We agree with the trial court that ORS 135.747 does not require express consent and that defendant's failure to appear and his subsequent inaction constituted consent to the delay at issue here. Defendant had been cited for DUII, and a date was set for trial. There is no suggestion in the record that defendant was not aware of the trial date or that he had a legitimate reason for not appearing. As the trial court found, and defendant does not challenge, "defendant's failure to appear was entirely voluntary." Further, after failing to appear, defendant made no effort to turn himself in or to let the authorities know where he was. Defendant argues that, at least during the time period from 1993 to 1996, the delay was the fault of the state. He points out that he was stopped by the police on a number of occasions during that time and the police failed to arrest him on this charge. The police may well have been negligent in not arresting him on those occasions. Nonetheless, that does not preclude the conclusion that, by his conduct, defendant acquiesced in the delay. It was defendant who did not appear at the time set for trial and it was his choice not to contact the court following that failure.
Defendant relies on our decision in Rohlfing to support his argument that his conduct cannot be deemed to constitute consent to the delay in prosecution. Rohlfing, however, is distinguishable. There, we concluded that, because the defendant was not aware of the indictment and because the evidence showed that, during the eight-year delay in prosecution, the defendant or a family member was available at the phone number that the defendant had given the police in his initial contact with them, the defendant could not be deemed to have consented to the delay. In contrast, here, defendant was aware of the charge against him and of the date set for trial. Despite that knowledge, he did not appear nor did he provide the police with information regarding his whereabouts. We hold that defendant's actions constituted consent to the delay and that, accordingly, the trial court did not err in denying defendant's motion to dismiss on the basis of ORS 137.747.
Defendant also raises both Oregon and United States constitutional arguments.(2) Under Article I, section 10, of the Oregon Constitution, we consider three factors in deciding if a defendant was deprived of his speedy trial rights:
"'(1) the length of the delay, (2) the reasons for the delay and (3) the resulting prejudice to the accused.' The threshold inquiry focuses on the length of the delay. If the delay is substantially greater than the average time to bring an accused to trial, it triggers a full analysis of all three factors."

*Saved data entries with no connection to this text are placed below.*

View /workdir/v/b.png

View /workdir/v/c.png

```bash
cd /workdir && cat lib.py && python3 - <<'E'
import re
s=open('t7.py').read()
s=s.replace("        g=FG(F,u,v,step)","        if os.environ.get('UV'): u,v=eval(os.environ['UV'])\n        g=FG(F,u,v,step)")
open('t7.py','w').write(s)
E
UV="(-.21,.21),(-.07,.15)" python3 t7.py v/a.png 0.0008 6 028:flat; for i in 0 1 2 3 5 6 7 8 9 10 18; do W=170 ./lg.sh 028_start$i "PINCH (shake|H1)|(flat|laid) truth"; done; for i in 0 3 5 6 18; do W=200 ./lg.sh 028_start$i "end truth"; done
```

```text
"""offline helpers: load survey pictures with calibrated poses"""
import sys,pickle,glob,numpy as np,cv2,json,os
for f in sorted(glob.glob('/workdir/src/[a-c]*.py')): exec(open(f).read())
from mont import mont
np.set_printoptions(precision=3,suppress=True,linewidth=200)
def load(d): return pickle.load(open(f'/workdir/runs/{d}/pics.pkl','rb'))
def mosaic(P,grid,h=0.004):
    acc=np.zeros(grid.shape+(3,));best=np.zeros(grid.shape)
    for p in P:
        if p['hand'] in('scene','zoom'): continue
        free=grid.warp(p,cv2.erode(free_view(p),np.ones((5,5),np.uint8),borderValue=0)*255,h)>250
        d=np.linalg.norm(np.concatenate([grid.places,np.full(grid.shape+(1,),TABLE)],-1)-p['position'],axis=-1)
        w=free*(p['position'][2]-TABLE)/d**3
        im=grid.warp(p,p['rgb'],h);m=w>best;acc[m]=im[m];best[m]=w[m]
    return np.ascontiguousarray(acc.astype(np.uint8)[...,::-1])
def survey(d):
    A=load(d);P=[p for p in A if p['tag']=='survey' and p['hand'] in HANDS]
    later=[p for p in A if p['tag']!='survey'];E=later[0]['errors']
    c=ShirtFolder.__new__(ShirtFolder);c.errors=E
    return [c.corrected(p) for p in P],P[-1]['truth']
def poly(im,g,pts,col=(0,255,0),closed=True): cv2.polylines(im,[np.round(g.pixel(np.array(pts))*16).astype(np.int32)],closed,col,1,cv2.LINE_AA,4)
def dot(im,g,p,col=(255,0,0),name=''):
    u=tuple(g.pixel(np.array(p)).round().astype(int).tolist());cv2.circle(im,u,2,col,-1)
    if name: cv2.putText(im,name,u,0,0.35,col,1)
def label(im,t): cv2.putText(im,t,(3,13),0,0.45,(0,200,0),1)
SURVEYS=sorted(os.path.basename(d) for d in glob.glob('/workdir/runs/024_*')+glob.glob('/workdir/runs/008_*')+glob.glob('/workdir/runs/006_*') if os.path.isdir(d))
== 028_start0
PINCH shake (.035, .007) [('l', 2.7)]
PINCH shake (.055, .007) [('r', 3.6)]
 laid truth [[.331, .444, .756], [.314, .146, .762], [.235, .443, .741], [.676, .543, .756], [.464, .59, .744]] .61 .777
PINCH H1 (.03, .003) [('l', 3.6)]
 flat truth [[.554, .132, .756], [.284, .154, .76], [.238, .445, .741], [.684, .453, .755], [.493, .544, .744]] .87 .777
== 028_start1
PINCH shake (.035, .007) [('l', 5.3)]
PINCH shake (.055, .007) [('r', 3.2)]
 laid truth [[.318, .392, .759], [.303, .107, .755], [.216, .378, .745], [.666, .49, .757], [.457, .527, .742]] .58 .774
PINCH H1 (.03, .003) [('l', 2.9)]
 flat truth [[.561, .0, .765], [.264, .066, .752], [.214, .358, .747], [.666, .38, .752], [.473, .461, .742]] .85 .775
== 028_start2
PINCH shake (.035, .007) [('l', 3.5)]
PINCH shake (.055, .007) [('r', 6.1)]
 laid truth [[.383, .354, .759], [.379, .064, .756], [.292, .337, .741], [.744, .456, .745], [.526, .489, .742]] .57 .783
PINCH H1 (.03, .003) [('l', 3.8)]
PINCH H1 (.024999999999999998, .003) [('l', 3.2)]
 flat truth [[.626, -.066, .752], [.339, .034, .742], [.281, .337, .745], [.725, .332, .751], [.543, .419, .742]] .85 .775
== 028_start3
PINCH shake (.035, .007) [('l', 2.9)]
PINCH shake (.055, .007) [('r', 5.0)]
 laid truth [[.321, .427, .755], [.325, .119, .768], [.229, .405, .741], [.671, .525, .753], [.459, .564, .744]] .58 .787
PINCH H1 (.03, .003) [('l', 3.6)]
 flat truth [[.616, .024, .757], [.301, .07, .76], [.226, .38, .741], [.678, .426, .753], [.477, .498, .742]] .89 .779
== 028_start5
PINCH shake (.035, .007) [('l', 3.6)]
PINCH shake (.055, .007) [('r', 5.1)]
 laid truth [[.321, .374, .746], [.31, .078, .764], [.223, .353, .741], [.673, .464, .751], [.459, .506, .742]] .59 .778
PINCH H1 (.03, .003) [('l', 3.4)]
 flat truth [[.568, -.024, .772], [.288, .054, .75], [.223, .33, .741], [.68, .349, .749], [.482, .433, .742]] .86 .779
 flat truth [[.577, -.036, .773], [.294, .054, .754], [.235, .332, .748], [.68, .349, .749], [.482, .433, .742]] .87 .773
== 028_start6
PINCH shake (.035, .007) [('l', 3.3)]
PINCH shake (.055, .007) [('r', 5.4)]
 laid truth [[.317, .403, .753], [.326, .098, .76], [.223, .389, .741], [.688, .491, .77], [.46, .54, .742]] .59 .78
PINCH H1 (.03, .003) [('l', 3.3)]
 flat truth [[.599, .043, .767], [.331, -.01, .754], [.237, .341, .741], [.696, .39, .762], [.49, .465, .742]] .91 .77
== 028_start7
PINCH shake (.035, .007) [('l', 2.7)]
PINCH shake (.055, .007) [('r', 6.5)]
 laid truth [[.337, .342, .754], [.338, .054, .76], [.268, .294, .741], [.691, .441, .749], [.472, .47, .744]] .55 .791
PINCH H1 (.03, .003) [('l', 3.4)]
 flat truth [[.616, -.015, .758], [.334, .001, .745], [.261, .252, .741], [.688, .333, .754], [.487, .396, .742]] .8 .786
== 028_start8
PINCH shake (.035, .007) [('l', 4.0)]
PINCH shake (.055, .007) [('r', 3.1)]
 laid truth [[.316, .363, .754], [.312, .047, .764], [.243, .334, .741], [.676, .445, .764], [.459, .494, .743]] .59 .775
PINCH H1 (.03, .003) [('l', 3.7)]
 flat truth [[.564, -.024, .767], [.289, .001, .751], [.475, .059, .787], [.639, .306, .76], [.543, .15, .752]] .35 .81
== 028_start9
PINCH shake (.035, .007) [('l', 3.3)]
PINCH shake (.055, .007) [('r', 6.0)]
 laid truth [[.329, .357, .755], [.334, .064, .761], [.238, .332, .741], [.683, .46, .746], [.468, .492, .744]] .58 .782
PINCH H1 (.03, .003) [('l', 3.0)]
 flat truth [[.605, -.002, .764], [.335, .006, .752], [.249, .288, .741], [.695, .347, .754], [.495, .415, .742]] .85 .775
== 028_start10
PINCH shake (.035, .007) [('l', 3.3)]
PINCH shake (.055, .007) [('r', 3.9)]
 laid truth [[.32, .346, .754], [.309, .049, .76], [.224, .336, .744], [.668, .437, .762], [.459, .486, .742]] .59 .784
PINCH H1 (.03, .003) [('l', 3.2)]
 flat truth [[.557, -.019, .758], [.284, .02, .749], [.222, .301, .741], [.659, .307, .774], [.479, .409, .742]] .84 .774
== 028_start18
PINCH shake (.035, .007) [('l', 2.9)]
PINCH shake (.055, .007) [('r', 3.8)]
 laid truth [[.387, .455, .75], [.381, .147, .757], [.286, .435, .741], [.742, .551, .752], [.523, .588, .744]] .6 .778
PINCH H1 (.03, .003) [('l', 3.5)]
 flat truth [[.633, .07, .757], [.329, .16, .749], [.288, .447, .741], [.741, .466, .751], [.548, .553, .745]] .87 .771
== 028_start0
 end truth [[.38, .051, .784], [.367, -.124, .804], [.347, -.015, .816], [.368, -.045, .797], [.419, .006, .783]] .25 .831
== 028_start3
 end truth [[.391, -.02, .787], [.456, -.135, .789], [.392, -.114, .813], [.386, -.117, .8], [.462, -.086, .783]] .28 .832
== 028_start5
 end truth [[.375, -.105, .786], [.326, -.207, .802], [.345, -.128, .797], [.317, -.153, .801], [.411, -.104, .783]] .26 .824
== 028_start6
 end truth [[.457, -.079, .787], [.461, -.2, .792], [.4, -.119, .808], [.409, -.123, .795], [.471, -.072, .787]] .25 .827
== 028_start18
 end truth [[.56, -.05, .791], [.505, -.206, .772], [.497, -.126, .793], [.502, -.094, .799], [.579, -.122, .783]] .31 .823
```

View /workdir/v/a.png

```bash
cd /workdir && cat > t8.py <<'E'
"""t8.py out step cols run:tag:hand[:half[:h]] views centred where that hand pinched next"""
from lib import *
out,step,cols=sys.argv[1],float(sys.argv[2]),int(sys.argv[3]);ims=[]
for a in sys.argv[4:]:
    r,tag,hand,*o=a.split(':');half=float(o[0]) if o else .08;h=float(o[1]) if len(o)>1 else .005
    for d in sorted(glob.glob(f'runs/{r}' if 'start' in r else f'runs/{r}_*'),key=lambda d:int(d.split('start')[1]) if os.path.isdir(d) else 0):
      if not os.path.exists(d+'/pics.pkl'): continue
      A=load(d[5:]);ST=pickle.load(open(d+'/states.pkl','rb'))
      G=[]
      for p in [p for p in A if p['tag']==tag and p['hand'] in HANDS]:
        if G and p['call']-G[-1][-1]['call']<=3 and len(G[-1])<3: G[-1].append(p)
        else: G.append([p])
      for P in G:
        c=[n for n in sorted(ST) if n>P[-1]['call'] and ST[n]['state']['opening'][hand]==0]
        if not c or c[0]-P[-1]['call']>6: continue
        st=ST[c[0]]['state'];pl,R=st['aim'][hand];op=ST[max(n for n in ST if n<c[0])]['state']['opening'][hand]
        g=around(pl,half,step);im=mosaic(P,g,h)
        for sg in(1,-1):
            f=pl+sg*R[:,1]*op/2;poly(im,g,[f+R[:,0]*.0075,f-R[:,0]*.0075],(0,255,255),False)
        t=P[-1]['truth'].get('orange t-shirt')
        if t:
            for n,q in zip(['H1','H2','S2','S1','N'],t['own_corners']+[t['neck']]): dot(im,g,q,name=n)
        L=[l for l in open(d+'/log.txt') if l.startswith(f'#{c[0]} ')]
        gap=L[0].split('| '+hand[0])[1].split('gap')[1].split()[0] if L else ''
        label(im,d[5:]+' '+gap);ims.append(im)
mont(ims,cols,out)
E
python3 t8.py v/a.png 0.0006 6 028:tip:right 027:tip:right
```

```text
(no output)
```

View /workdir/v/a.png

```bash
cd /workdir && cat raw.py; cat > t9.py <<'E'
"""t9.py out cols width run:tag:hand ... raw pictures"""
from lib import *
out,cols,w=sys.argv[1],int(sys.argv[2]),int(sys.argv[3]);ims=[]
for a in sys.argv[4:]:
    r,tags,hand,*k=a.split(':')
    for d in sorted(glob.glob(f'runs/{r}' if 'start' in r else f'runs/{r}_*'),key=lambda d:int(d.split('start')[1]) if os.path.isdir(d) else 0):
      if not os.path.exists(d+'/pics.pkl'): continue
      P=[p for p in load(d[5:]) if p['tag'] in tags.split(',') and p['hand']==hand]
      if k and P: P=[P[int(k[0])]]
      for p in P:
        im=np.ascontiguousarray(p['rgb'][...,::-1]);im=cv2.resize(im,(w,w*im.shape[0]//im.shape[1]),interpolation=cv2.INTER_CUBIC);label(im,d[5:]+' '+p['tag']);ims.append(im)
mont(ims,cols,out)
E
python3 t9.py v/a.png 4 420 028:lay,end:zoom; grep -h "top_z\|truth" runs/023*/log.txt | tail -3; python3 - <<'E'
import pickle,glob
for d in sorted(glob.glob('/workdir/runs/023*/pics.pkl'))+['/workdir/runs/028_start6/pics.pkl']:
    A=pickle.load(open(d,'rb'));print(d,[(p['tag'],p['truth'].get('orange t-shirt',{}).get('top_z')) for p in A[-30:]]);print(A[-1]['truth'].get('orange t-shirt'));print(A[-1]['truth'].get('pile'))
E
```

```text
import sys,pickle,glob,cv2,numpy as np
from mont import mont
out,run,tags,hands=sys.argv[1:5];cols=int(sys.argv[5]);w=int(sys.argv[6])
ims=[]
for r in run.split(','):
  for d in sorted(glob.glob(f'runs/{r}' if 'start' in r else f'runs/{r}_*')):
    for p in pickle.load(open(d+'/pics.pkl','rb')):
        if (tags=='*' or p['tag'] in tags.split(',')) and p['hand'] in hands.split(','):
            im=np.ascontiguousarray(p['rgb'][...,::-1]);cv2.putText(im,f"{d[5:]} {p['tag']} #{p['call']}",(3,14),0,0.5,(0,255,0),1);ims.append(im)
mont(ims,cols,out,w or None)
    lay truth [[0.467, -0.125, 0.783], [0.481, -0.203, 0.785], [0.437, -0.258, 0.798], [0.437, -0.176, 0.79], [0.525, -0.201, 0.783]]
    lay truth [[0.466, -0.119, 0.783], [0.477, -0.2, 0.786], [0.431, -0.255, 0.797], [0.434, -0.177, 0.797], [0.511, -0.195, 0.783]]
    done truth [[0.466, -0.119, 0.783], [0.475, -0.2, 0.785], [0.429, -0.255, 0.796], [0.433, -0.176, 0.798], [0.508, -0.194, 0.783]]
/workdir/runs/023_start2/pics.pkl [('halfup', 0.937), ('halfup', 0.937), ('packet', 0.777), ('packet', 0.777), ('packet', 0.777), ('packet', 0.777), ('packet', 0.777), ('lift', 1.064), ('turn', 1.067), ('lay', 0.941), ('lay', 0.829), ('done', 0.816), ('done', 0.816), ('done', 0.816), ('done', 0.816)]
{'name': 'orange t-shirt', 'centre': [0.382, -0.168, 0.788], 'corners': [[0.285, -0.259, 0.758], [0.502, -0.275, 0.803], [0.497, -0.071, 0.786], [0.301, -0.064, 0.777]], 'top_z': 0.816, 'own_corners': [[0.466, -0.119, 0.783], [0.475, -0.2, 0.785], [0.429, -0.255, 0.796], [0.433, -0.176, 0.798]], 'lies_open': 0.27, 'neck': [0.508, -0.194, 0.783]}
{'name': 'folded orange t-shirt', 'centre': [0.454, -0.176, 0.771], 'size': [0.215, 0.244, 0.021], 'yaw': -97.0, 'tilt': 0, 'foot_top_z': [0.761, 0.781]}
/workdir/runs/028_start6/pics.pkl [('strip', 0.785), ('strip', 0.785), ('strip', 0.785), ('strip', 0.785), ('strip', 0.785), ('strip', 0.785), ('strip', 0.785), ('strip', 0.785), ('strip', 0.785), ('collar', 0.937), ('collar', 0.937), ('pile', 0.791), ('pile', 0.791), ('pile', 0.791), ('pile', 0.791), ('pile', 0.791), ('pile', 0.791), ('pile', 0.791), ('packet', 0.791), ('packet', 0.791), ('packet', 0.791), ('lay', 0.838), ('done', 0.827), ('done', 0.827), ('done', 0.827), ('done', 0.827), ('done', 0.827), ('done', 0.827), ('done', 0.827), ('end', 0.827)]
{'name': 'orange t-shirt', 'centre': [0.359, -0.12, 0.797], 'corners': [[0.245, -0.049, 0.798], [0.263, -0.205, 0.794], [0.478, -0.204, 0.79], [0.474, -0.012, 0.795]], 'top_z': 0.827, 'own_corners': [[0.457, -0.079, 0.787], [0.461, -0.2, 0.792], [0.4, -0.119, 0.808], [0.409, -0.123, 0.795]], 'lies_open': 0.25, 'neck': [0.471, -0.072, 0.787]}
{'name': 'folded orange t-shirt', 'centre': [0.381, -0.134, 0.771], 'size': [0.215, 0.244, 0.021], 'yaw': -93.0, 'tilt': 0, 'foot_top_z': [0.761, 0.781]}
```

State v. Coggin, 126 Or App 230, 233-34, 868 P2d 29 (1994) (internal citation omitted); see also State v. Loynes, 154 Or App 1, 960 P2d 388, rev den 327 Or 620 (1998).
We first look at the length of the delay. "If the time taken to bring an accused to trial is substantially greater than the average, inquiry into the two remaining factors is triggered." State v. Mende, 304 Or 18, 23-24, 741 P2d 496 (1987). The state concedes that the eight-year delay between citation and reactivation of defendant's case requires inquiry into the reasons for the delay and any resulting prejudice to defendant.
As discussed above, the delay was due in part to defendant's failure to appear and his subsequent failure to provide the court with any information regarding his whereabouts. The delay was also attributable in part to the state's negligence in not arresting defendant on the outstanding bench warrant on the numerous occasions that he was stopped for traffic offenses. However, there is no indication that the state intentionally failed to arrest defendant in order to somehow prejudice him. Consequently, this reason for the delay does not weigh heavily against the state. Emery, 318 Or at 472; McQueen, 153 Or App at 282; Green, 140 Or App at 316. Accordingly, as with most speedy trial cases, the constitutional analysis turns on whether defendant was prejudiced by the delay.
Generally, there must be some degree of actual prejudice to the defense in order to establish a constitutional violation of sufficient magnitude to justify dismissal. Mende, 304 Or at 23. However, proof of actual prejudice is unnecessary when the length of the delay is "presumptively prejudicial." Id. at 24. Defendant argues, relying on Coggin, 126 Or App at 234 ("An example of a delay that is presumptively prejudicial is an eight-and-one-half-year delay"), that the eight-year delay in this case is presumptively prejudicial under both the Oregon and United States Constitutions and therefore "requires dismissal without evaluation of the other factors."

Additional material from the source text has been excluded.